An Introduction to Murakami

I wish I could write listless fiction. Like Murakami does. A story needn't have a beginning or an end. Either. It can be, peacefully be, a random extract from time. Happenings of a day, or an hour, or a lifetime. It needn't even carry any direct meaning. Or a climax. Or a moral. A story in itself is a being. It begs no justification. It can be about a man getting random telephone calls all day, or making spaghetti brunch for himself, or listening to records, or taking a train alone. Or an elephant vanishing into the blue, or an insomniac woman driving around all night, or a man with nothing but a strange sounding name. It can be about me-you. It needs a faceless narrator yes, one who is neither happy, nor sad. Who is neutral enough to merge with Murakami's canvas. And his sole job is to narrate, read out Murakami's fucking brilliant mind like a dispassionate reader. Isn't the man a genius? And genius is clearly an understatement. There are days, when all I can fantasize about is reading him. He addicts me. With his bare words. I don't know how to stop. Or to look the other way. I am obsessed, with him, like I am never with other stuff. 

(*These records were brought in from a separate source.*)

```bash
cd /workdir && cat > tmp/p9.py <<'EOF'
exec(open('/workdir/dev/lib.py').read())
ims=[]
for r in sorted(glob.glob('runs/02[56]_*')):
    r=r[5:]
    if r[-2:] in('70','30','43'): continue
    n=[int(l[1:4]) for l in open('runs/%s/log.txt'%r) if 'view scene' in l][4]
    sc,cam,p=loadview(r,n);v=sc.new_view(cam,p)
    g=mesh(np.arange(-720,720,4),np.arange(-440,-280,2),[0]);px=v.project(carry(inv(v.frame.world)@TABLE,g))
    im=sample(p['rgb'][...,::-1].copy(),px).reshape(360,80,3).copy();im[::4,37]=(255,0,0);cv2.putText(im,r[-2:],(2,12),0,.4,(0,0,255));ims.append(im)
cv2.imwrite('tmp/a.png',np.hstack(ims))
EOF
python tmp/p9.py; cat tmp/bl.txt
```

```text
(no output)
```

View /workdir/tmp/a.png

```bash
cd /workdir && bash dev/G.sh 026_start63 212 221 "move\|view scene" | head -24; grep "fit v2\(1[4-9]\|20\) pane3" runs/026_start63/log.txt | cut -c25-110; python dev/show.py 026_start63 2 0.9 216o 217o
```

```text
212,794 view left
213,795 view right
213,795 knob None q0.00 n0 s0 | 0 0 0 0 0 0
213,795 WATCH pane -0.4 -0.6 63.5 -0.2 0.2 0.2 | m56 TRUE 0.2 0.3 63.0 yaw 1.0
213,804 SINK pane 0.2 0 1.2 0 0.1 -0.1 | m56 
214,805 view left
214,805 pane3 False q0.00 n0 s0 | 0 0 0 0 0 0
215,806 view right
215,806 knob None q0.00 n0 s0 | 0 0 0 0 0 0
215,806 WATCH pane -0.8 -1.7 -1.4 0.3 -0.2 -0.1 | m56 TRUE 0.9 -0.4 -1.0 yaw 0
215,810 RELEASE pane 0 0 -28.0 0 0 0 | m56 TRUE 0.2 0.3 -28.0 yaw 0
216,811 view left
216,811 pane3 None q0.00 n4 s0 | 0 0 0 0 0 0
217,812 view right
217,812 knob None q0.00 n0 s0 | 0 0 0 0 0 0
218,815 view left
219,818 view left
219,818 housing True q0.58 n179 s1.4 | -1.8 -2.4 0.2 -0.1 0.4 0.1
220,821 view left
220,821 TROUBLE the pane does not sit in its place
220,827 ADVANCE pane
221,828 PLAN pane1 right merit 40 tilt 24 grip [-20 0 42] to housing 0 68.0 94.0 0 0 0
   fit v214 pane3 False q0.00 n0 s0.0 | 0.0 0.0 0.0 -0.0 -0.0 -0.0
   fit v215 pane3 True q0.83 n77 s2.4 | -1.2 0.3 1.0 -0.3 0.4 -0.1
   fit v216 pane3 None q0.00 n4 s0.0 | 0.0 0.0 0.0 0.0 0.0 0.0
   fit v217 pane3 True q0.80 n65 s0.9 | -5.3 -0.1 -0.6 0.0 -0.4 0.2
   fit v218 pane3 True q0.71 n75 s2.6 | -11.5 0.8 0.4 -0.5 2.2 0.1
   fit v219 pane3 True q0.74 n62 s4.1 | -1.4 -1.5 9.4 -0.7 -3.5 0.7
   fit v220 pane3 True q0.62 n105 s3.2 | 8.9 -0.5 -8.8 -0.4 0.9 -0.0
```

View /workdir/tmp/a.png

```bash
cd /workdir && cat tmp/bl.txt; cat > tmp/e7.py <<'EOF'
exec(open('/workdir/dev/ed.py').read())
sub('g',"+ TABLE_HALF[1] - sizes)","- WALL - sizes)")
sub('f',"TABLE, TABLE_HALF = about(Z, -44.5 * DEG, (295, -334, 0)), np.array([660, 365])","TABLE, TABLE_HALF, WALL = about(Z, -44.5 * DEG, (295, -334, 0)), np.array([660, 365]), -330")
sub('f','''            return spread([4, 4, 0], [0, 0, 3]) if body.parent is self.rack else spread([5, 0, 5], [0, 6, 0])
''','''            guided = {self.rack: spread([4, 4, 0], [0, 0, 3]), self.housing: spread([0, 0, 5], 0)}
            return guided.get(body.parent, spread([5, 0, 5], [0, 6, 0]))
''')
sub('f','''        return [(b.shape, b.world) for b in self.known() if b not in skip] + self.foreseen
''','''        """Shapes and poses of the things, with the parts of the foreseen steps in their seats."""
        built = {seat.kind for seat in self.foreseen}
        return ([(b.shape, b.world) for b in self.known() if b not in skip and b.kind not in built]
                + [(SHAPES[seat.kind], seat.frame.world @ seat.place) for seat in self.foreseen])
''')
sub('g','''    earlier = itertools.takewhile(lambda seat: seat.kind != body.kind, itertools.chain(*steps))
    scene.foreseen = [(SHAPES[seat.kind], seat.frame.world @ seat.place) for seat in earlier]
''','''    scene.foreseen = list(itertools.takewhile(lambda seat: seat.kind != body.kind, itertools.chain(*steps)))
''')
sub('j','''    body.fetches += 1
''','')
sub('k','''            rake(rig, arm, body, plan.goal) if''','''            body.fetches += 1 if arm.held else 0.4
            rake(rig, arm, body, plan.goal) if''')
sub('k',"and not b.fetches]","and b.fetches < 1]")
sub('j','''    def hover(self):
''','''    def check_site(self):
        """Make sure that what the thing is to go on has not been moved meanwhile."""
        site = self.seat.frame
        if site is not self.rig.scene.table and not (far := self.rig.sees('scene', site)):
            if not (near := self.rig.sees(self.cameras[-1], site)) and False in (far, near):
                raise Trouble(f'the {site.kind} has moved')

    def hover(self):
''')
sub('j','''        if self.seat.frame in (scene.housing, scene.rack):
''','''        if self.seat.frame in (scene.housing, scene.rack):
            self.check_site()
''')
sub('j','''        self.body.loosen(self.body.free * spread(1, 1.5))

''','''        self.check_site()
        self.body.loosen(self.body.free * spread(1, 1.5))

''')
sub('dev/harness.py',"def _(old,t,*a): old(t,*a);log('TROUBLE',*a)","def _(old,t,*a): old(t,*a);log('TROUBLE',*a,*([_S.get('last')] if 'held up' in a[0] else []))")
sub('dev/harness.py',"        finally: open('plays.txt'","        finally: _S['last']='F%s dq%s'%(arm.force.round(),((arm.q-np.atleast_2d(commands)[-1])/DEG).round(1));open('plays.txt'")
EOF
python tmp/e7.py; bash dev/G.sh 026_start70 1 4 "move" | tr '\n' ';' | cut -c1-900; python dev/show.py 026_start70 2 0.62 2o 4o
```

Probably, I love him so because in his incomplete unpredictable abrupt endings, I have snuggled up to a new found comfort that not everything is entitled to a meaning. And things can be, just because they are. Just for the sake of being, and nothing else. And I am otherwise so fatigued with jumping to conclusions and drawing deductions that I find a certain relief in Murakami. It's okay. It's normal. And even if it's not, that's okay too.

That's okay too. Because Murakami says so.